Exilada de mim… te dei tudo e escolhi. Eu.
Avessei e desvivi. Que dia é hoje e que lugar é este?
Sufoco histórias minhas tão reais…
“clareio-as” com uma borracha que comprei em Itu.
Esqueço tudo e me dou… mas decidi hoje que não quero ser flor
Ora rega-me… ora rego-me.
Este vai e vem… lembra-me o barulho estúpido do relógio.
Lembra-me o tempo perdido e o que urge.
Choro. E hoje quero ser dor.
Dói, não vês?
E hoje resolvi gritar e chamar palavrões
Ficar “de boca suja” e “descabelada” e chata…
É quando estou lúcida e tanjo todos os passarinhos e borboletas azuis.
E tiro a flor dos cabelos. E o meu anjo da guarda ora.
Amanheci avessada de fazer-te gostos e esquecer-me de mim
Das tuas roupas e meias e manias.
Surpresa!... Também sinto desgostos… muitos!
Tenho uma coleção deles e estou atrasada no quesito perdoar
Atrasada… não sei se seria bem isto… vou reformular depois.
Cansada… cansada dos teus atropelos sobrepostos ao teu destempero
Sou temperada demais. Sou “insana” e muito livre
Papai sempre disse-me isto.
Engraçado… todos gostam mais da menina que reside em mim.
Eu também, até. Mas eu sou uma mulher.
E gosto do tanto faz… mas apenas quando o desejo
Quando desejo o silêncio que queres-me ocupar
Dá-me licença… faça-me o favor!
Eu existo. Respiro. E não preciso de ti
Penso. Erro. Caio. E já bem antes ti em mim
Mas não demoro muito a levantar-me
Tateio no escuro e encontro a saída
Estou cada vez melhor nisso.
Por isso… tenha cuidado comigo
Levanto-me silenciosamente… não faço alarido
Lembre-se: Sou muito amiga do silêncio.
E dentro de mim… também sou o escuro da noite.
Lembra-te dos meus pés cortados?
Pois bem. Já os são mesmo.
Caminho em qualquer chão e não carece ser reto.
Reto… só o meu caminhar.
E mesmo “trôpega”… caminho reto.
E mantenho a classe… e invento asas nos meus pés cortados
Também posso perder esta mesma classe em fração de segundos.
Depende mais de ti… do que de mim.
Sou afinada para a vida… e não tente desafinar-me.
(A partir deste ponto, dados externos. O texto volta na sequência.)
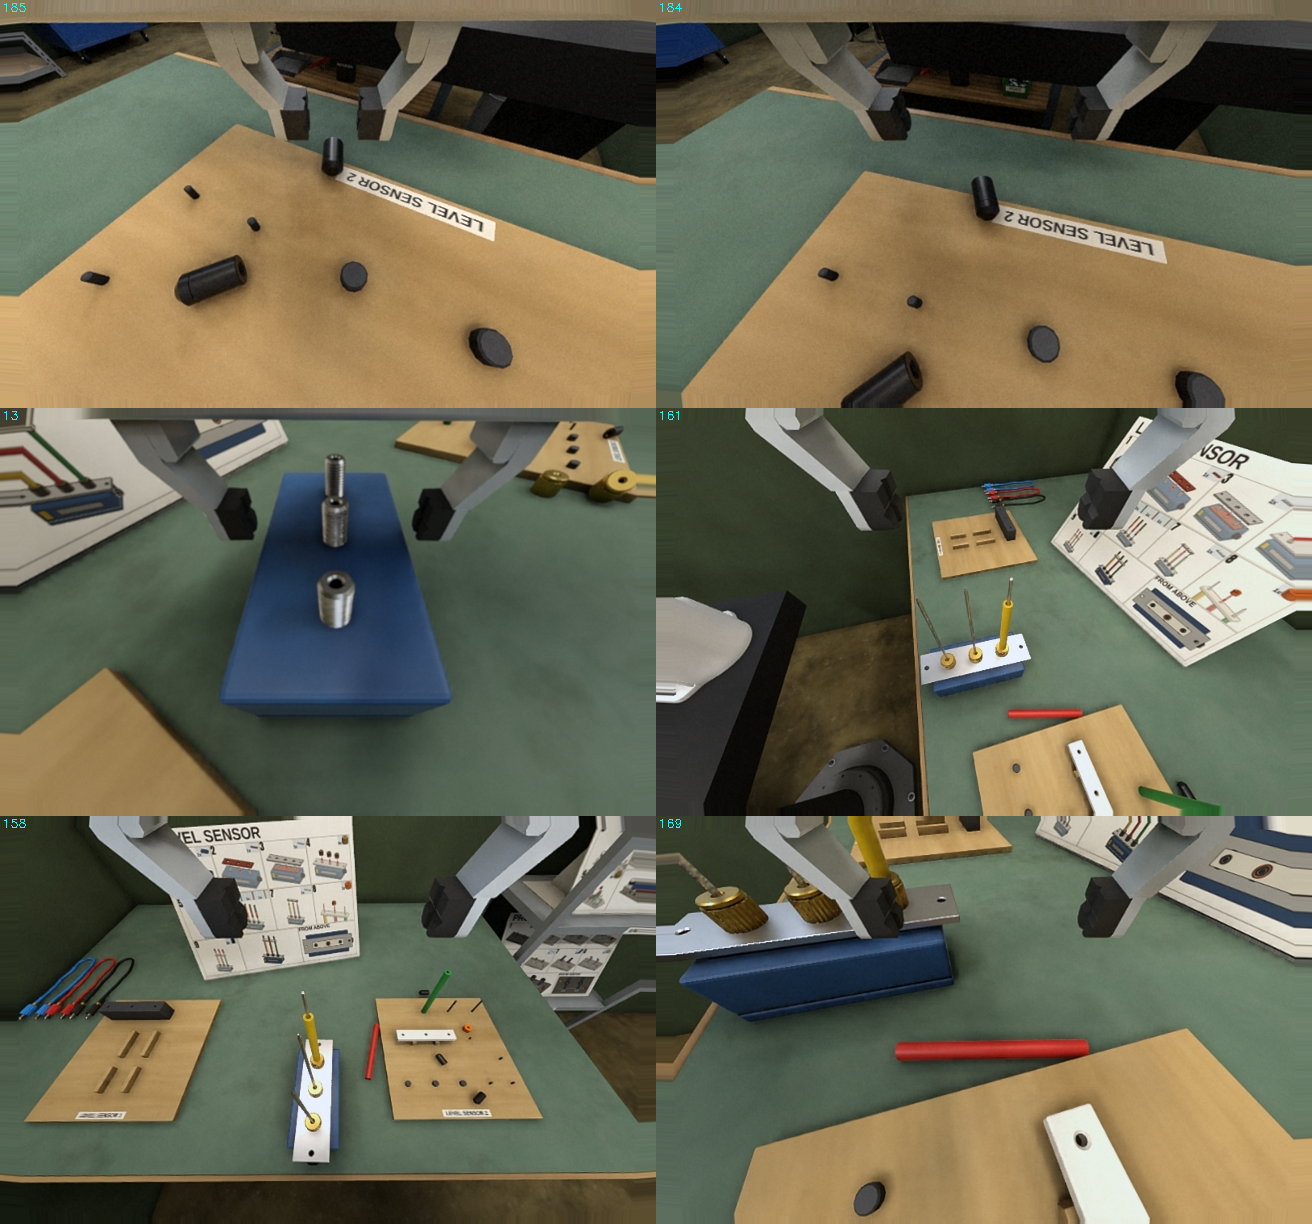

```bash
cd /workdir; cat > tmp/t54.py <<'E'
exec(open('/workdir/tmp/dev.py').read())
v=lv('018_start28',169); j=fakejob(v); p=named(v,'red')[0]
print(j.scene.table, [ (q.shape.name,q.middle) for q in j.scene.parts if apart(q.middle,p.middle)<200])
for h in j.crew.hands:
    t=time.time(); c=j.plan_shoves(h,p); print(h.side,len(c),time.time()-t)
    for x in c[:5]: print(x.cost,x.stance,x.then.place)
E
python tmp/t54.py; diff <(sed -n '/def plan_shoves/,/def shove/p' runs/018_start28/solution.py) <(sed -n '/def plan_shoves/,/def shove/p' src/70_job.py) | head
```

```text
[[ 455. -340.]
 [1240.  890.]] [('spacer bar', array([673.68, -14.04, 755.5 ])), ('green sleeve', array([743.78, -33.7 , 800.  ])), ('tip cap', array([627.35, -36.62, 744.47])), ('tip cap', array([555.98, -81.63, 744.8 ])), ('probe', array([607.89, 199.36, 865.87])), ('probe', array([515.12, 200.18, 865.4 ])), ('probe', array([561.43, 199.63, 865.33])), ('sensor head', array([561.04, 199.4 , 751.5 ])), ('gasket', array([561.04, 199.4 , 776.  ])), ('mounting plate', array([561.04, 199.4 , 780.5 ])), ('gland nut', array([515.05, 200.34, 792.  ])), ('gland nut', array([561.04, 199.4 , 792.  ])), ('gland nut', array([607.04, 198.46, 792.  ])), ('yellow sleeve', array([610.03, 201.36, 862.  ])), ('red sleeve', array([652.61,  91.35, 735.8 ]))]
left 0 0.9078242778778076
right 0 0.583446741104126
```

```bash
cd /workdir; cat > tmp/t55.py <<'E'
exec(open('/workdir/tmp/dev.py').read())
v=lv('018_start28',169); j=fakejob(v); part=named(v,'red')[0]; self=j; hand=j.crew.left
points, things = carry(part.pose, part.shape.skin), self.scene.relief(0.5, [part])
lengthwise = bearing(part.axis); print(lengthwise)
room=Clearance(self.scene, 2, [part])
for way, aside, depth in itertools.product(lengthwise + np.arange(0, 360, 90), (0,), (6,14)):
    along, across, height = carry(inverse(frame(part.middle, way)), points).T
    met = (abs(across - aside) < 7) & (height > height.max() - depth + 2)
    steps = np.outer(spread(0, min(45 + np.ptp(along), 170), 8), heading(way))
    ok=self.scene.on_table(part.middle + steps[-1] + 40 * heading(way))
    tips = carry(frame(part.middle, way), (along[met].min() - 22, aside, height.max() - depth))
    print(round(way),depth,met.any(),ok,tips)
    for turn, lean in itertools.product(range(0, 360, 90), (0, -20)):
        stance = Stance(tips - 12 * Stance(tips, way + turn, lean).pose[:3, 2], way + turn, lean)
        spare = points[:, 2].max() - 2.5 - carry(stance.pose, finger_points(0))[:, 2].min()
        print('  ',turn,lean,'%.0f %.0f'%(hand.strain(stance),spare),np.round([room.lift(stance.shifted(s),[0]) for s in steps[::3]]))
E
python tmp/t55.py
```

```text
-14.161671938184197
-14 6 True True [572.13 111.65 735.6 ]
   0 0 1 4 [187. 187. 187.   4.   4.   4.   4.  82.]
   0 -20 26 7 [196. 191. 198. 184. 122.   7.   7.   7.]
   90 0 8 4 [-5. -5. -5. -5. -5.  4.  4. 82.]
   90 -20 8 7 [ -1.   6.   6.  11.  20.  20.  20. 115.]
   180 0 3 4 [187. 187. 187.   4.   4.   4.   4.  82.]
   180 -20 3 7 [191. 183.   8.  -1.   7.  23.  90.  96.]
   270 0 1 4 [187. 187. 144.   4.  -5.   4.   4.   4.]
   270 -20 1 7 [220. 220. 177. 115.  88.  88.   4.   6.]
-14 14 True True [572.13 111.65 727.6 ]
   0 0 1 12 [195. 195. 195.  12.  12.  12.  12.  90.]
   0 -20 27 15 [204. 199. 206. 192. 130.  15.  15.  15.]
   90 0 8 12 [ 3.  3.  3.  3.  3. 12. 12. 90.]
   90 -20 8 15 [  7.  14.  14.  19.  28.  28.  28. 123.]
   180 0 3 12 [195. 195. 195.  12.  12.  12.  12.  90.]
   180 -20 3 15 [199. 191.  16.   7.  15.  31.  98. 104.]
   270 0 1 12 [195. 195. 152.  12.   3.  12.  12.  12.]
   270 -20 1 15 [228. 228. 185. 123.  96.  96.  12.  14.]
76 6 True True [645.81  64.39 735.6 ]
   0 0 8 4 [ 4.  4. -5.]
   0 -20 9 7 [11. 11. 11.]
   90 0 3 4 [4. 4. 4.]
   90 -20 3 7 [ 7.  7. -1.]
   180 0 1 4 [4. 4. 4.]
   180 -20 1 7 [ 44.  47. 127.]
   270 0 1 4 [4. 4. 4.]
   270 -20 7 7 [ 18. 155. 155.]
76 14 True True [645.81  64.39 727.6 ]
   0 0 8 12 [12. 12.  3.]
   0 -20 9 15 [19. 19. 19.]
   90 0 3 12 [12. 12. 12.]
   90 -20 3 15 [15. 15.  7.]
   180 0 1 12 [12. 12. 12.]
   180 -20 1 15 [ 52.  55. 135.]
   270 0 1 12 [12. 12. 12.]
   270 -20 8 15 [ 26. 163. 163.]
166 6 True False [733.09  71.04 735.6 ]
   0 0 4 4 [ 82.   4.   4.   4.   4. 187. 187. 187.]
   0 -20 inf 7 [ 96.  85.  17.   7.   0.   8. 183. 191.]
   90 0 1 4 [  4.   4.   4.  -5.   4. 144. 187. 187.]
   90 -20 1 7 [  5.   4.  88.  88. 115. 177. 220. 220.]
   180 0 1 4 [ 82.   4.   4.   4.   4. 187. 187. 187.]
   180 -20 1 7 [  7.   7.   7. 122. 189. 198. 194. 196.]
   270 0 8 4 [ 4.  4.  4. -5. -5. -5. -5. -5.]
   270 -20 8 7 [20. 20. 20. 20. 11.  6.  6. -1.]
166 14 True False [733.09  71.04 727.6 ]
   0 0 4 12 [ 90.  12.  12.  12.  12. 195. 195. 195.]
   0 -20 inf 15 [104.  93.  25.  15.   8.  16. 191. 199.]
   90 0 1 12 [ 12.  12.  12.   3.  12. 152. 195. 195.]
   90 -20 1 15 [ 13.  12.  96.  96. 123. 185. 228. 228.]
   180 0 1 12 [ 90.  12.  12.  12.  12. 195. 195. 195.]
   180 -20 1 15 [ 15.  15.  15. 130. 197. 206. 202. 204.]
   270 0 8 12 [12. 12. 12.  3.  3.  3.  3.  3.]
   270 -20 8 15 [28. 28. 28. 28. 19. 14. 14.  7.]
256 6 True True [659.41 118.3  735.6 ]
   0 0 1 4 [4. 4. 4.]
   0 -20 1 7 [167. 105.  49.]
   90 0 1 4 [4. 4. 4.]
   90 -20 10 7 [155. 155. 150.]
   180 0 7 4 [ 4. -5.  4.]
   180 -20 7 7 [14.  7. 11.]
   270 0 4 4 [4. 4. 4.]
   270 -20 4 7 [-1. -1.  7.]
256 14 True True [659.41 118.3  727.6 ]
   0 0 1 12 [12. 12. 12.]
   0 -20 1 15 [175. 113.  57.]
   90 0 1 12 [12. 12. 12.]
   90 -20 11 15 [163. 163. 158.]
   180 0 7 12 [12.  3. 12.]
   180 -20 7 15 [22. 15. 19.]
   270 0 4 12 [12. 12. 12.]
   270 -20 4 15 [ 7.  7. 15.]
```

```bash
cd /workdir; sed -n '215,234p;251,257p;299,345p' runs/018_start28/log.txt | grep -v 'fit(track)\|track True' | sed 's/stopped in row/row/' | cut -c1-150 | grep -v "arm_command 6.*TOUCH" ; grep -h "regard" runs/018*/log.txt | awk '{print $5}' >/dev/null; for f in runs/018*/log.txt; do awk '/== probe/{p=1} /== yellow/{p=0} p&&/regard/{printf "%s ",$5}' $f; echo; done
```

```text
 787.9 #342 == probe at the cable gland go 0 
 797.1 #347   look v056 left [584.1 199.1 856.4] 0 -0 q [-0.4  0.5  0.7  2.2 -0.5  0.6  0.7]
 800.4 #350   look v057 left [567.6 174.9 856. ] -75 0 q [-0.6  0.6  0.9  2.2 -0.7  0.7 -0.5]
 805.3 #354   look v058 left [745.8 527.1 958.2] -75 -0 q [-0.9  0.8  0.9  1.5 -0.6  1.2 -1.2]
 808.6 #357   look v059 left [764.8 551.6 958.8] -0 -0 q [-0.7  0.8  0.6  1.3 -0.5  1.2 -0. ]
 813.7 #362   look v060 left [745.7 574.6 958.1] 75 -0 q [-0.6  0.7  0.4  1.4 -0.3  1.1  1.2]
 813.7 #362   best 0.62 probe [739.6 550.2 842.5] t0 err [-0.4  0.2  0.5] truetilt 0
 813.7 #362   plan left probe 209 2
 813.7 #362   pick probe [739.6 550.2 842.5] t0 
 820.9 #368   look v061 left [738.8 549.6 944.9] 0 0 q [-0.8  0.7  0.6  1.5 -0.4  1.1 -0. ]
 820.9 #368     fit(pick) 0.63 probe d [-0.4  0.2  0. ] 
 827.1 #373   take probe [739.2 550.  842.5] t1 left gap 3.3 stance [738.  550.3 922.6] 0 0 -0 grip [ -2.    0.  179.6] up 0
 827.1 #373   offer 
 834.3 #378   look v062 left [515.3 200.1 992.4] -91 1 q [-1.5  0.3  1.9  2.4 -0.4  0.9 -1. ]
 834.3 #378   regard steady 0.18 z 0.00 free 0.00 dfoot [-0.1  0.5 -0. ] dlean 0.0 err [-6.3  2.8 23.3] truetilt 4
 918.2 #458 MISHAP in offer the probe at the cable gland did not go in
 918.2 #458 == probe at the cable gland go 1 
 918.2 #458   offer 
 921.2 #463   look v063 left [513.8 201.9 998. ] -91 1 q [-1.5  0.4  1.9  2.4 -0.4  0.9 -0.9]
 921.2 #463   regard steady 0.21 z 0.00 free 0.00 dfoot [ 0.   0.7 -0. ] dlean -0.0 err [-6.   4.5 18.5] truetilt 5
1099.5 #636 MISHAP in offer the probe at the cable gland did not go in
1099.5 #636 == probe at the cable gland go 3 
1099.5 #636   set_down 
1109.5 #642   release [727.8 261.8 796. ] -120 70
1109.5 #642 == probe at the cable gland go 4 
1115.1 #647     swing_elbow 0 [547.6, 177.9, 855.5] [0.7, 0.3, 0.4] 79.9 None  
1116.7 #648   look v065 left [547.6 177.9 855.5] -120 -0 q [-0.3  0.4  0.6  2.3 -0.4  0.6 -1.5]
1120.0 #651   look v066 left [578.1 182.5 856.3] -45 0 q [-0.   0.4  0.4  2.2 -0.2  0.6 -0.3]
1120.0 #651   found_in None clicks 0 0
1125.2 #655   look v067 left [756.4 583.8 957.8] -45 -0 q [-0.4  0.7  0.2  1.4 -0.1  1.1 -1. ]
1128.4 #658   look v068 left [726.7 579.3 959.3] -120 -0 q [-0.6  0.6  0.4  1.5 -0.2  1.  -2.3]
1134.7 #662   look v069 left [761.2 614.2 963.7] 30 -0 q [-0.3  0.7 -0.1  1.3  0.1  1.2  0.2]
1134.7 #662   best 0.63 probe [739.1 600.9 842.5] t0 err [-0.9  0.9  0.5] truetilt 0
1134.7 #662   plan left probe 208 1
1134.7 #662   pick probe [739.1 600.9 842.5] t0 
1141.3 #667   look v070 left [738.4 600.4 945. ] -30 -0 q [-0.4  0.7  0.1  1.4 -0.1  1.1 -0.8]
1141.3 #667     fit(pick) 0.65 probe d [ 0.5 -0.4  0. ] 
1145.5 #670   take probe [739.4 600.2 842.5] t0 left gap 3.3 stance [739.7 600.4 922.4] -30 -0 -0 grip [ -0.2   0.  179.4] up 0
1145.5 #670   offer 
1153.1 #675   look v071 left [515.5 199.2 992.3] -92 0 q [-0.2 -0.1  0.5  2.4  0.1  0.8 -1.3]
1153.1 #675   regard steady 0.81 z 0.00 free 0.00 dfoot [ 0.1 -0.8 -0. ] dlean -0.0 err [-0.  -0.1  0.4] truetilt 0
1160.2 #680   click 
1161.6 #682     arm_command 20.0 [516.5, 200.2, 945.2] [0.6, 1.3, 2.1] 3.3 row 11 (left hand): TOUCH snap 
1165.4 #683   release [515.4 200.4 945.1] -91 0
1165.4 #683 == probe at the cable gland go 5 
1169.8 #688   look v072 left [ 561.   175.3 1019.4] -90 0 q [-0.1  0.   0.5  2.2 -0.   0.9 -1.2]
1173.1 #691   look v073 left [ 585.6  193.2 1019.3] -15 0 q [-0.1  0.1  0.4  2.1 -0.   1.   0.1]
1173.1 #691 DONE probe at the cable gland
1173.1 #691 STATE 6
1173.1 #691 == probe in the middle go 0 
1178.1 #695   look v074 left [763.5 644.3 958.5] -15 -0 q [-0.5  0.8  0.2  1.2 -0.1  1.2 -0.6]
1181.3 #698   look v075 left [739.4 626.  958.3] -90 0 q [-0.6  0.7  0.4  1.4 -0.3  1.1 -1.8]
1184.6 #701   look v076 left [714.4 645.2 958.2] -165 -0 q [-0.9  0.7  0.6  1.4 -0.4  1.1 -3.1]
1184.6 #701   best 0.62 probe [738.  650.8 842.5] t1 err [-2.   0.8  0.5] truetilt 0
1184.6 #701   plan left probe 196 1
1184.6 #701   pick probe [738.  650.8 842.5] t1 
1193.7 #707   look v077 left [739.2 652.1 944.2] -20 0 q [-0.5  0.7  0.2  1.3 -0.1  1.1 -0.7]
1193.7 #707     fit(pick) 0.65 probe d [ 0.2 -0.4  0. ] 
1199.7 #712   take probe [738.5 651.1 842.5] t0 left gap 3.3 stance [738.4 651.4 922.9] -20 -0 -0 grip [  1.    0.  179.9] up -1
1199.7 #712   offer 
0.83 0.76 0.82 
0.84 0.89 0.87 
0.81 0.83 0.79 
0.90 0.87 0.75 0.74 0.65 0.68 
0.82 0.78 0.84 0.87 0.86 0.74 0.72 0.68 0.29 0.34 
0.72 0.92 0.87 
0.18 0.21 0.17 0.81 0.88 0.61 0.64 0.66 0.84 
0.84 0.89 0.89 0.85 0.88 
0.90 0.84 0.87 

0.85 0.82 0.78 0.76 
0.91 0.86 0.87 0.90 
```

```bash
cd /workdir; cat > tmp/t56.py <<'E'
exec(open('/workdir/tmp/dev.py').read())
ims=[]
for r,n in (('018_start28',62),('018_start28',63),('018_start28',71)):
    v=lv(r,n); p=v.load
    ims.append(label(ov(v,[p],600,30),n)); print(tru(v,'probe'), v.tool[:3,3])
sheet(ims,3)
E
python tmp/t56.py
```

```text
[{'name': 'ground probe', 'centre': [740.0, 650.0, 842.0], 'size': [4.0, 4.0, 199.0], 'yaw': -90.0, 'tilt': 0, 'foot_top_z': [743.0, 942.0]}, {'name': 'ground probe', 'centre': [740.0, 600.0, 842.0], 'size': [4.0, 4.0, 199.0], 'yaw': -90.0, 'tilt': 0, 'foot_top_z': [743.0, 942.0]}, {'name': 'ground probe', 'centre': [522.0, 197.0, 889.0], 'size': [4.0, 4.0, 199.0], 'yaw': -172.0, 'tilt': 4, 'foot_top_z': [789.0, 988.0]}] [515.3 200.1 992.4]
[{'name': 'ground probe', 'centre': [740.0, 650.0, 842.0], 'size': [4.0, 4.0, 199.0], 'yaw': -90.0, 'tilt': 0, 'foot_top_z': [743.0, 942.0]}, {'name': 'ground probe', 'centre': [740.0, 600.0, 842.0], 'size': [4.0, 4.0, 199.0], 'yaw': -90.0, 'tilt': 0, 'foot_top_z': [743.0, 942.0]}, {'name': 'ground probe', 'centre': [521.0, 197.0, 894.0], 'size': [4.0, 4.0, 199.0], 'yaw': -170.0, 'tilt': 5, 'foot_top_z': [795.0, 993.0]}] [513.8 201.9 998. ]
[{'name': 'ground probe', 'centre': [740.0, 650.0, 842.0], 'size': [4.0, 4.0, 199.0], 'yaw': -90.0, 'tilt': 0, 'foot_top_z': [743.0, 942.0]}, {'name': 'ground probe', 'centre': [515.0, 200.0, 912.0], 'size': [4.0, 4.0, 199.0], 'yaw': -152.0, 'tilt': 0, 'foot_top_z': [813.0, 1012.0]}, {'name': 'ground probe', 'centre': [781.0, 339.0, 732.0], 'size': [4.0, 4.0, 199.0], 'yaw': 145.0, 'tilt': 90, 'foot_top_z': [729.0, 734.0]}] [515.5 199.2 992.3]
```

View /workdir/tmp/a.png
Não conseguirás… porque sei “matar-te” em mim
Por amor a mim. Ahh… eu merço! …
Já atravessei a fase da auto-comiseração faz muito tempo.
Ando sempre atrasada para a vida e não tenho mais tempo para este capricho.
Portanto… Silêncio.
O perigo ronda-me. Ele ronda-te.
Tira esta venda dos olhos teus… torpo homem.
Vê se enxerga-me para dentro e a linha do limite… entre mim e você.
E passa na livraria… e compra uma lupa.
Mira-te ao espelho com ela. Engole-a.
Olha-te para dentro. Demora.
O teu envólucro é fascinante e o teu quarto de ti é muito bagunçado.
Grita pela janela afora… ao mundo!
Mas não venha ditar-me regras tuas e conceitos teus.
Eu os respeito todos. Mas não os imponha à mim.
Venha com calma e faz-me um cafuné… posso ceder
Mas cedo a você quando eu quero.
Tenho todos os meus conceitos e regras que acumulei
E não foi na modista… nem ensinou-me a professora de etiquetas
Nem no colégio de freiras… de lá, que não mesmo…
Ahh… estas baboseiras todas fazem-me rir!
Exijo respeito e existo. Dá-me licença.
Não guardo apenas a caixinha de lápis de cera e sonhos bons.
No forro da malinha há mágoas e solidão… um bloco e uma caneta.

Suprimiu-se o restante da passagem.